MAE SAI, Thailand — Twelve young soccer players and their coach were recovering well Wednesday, a day after the last of them left the remote cave in Thailand where they had been trapped since late June, a Thai public health official said.
The official, Dr. Thongchai Lertwilairatanapong, the top public health doctor for Thailand’s northern region, told reporters Wednesday that while some tests were pending, all of the boys and their 25-year-old coach were recovering swiftly under quarantine in a hospital in the city of Chiang Rai.
“None of them are stressed,” he added. “They took care of each other well in the cave.”
After arriving, conscious, at Chiangrai Prachanukroh Hospital over the past few days, the boys received tetanus and rabies vaccinations as well as vitamins and antibiotics, Thongchai said. But he said they were in different stages of recovery because they had arrived in three separate groups, beginning Sunday.
Medical specialists worry that aside from physical ailments, the boys could experience anxiety, panic attacks, recurrent nightmares, phobias, or other symptoms of post-traumatic stress disorder in the short or long term. But as of Wednesday, Thongchai said, the boys were all sleeping normally and had not received any anti-anxiety medication.
“Their mental health condition is good, maybe because they stayed together and helped each other,” he said, even as tests showed the average weight loss for the group was about 4.4 pounds per boy. “Their coach was very good at managing this.”

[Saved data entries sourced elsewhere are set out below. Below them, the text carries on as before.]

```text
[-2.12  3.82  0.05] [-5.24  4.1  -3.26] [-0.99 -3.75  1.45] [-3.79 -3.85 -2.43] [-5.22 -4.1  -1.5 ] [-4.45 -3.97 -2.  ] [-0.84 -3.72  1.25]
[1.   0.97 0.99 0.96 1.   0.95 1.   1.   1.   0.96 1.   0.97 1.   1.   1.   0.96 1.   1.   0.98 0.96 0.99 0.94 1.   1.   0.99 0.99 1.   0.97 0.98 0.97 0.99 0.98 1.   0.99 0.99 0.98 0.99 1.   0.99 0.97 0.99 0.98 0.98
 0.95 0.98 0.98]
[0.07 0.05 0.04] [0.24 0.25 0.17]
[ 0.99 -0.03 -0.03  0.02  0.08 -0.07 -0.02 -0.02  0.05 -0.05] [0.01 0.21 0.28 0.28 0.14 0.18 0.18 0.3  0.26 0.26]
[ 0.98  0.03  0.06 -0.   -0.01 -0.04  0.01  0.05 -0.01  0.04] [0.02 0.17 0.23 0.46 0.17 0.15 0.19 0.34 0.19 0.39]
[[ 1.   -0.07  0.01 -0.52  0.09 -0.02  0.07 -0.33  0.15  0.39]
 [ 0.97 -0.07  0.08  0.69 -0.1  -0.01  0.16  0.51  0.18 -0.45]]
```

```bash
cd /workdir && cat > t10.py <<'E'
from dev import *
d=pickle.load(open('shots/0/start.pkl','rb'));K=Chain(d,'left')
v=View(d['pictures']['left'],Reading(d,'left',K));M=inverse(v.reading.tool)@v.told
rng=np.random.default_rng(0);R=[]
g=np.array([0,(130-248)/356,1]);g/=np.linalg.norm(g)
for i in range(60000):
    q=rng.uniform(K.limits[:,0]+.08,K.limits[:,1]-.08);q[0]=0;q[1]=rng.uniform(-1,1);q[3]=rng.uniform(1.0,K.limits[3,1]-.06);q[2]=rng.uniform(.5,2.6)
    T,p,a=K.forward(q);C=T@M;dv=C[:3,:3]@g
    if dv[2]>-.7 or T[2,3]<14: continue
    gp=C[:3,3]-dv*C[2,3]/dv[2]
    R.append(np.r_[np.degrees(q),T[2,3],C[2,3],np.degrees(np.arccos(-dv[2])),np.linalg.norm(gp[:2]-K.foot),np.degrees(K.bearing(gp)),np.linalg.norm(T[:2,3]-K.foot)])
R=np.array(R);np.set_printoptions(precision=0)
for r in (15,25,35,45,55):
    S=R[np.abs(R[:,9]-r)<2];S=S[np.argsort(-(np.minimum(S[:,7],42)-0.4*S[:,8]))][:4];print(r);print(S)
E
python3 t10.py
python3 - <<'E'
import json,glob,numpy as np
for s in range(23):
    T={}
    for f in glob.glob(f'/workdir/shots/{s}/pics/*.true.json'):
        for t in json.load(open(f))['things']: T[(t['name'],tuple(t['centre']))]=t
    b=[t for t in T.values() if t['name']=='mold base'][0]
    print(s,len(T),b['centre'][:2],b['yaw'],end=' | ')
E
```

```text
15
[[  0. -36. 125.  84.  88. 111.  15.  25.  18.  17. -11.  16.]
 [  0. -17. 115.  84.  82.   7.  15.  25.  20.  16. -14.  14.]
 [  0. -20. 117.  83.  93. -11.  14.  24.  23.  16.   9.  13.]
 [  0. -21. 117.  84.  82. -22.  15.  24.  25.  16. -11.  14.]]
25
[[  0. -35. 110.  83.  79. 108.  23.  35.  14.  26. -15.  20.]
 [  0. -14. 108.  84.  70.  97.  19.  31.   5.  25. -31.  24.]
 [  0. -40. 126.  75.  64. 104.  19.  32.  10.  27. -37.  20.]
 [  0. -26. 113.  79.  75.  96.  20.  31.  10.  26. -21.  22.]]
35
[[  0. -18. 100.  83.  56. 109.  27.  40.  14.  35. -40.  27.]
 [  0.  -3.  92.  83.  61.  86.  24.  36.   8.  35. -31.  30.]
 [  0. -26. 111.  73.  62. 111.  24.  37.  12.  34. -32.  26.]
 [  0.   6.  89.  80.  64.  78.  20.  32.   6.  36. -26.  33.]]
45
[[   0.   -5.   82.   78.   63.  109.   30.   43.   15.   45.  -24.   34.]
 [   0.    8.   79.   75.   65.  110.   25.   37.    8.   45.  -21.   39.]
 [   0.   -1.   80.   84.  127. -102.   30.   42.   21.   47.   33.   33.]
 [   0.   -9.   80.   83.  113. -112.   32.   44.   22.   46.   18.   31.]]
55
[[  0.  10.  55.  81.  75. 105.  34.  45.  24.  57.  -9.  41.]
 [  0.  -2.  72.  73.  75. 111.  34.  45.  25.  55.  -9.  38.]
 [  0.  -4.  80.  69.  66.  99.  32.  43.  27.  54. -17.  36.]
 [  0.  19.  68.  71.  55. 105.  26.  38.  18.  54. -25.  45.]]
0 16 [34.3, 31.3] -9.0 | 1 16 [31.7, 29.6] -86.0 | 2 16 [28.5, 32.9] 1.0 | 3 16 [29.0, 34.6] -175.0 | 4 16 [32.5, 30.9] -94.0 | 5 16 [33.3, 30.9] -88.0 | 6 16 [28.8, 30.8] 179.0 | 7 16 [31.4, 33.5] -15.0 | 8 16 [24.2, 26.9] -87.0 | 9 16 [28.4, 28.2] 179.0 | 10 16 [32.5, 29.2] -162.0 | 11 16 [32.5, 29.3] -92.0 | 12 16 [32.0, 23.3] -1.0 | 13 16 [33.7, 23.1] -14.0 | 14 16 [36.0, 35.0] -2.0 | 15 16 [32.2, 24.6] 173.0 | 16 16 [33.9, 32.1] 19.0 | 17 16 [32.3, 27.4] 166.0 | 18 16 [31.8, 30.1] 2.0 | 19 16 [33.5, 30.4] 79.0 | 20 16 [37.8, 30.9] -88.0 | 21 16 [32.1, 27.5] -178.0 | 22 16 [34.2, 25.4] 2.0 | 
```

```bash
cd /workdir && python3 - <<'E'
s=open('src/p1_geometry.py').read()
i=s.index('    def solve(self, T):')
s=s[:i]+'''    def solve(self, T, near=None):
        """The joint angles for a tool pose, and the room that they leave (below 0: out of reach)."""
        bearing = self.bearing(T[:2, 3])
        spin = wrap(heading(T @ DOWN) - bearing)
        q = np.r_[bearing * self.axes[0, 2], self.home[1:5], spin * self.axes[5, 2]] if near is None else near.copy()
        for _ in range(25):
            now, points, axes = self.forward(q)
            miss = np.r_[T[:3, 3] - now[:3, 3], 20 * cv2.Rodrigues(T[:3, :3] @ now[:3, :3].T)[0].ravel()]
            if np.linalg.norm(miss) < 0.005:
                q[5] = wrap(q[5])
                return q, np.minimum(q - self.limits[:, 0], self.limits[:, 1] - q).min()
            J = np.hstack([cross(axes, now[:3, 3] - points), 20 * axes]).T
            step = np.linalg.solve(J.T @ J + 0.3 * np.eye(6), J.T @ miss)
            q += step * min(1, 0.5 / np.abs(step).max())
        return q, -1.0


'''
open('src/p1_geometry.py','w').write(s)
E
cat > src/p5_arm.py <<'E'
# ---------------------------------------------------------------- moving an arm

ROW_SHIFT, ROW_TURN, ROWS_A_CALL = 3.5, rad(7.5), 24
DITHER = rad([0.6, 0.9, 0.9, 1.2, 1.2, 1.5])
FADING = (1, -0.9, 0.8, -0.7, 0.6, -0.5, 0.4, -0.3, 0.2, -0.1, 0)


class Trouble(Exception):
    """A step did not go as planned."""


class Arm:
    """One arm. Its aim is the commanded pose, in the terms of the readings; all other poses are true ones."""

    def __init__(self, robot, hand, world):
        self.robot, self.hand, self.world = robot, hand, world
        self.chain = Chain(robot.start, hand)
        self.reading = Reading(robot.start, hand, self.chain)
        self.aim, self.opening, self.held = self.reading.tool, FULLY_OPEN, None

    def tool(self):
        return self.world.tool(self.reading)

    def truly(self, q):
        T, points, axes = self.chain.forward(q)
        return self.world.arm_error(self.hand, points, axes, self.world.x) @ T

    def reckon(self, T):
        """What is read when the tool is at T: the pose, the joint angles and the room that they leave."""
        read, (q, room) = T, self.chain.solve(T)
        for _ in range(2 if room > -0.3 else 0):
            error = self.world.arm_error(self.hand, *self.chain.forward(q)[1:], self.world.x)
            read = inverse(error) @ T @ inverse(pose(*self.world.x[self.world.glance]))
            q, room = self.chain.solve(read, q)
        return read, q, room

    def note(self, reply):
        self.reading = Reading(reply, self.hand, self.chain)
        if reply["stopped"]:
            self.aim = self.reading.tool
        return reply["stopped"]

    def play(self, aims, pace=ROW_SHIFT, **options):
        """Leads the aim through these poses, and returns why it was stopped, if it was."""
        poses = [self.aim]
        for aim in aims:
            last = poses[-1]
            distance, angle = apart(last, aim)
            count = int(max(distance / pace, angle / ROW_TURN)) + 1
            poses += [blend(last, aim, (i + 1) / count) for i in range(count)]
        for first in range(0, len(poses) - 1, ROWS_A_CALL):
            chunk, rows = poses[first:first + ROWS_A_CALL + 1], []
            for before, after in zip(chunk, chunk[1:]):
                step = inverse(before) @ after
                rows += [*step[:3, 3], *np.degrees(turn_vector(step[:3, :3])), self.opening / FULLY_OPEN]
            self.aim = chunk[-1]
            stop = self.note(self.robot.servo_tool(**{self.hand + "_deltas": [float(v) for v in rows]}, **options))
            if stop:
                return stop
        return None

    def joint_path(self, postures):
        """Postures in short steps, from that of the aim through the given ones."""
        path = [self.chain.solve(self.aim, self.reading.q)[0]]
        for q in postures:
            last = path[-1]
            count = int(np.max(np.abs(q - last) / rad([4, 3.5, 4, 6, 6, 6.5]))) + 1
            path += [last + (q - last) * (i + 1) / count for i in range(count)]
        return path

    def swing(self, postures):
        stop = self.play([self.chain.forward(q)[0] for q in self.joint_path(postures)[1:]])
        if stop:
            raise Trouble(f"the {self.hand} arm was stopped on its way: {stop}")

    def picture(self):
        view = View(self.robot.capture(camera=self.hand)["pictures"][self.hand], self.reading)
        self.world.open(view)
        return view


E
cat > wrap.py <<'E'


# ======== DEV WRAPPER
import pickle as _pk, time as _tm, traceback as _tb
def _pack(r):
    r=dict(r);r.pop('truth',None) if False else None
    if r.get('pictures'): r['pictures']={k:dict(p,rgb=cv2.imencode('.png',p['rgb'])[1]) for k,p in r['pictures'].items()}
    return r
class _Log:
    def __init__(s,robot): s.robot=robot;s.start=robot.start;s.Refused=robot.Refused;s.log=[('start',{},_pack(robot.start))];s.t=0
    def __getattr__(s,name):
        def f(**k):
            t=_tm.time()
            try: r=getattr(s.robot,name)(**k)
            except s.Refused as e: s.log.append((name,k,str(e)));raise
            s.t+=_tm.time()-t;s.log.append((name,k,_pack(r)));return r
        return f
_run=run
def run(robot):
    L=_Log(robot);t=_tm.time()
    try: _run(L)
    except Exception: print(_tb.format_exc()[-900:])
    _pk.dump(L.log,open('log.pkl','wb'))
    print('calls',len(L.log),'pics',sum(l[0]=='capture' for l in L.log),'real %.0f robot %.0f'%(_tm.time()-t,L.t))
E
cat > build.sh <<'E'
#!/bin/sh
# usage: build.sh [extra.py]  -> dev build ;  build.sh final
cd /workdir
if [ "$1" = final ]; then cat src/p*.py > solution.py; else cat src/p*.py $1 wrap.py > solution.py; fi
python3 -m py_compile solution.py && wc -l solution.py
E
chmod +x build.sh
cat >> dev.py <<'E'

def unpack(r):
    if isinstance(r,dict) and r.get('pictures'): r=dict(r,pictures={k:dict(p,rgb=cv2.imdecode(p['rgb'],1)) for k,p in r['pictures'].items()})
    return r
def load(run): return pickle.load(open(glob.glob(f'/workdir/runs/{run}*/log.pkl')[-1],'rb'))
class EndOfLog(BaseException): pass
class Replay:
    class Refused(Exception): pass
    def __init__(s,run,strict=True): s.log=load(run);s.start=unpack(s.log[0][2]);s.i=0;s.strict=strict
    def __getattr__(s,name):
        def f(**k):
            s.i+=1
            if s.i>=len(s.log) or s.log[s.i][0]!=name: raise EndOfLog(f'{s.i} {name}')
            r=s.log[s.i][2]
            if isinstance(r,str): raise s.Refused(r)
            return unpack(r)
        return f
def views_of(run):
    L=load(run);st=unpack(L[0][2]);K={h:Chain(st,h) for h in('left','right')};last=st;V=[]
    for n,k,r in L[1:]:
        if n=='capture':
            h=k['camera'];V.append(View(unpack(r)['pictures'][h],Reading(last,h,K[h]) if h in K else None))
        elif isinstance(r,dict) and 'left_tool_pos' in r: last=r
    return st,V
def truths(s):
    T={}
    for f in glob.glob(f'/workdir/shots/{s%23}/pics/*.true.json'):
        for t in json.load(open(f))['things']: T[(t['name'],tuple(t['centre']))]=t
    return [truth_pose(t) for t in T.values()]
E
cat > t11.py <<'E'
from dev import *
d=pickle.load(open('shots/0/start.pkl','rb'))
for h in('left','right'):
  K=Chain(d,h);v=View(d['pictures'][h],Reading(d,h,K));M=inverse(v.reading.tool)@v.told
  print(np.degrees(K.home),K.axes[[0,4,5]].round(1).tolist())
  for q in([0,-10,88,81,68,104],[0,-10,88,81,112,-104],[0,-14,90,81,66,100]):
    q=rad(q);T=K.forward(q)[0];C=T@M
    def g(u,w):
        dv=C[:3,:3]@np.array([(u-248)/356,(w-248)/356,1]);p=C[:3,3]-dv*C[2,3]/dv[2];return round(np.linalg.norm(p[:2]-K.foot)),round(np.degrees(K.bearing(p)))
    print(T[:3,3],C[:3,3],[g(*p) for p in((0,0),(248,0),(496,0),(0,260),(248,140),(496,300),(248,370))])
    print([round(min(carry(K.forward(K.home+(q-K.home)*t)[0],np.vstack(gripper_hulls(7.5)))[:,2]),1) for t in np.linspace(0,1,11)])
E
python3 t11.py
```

Families of the first four boys to be rescued visited them Tuesday, wearing protective clothing and keeping a distance of about 6 feet at all times, he said. The second group’s families were due to arrive Wednesday.
Thongchai said the first group of boys, ages 14 to 16, had begun eating normal food and were now in “very good condition.” Two had contracted pneumonia in the cave but were getting better, he added, and a wound on one of the boys’ ankle had healed.
The second group of four boys, ages 12 to 14, were receiving antibiotics after blood tests showed high counts of white blood cells, a sign of infection, overexertion or exposure to cold, he said. But they were eating mild food as of Wednesday morning and might be able to eat normal food by the evening, he said.
As for the third group of four boys and the coach, one of them had mild pneumonia upon arriving at the hospital Tuesday, Thongchai said. He said blood samples had been taken from all five and would be sent for testing at a lab in Bangkok, the Thai capital.
Thongchai said the team would be monitored for two weeks, the second week at home, and that the boys are sharing the same room and can talk with each other from their hospital beds.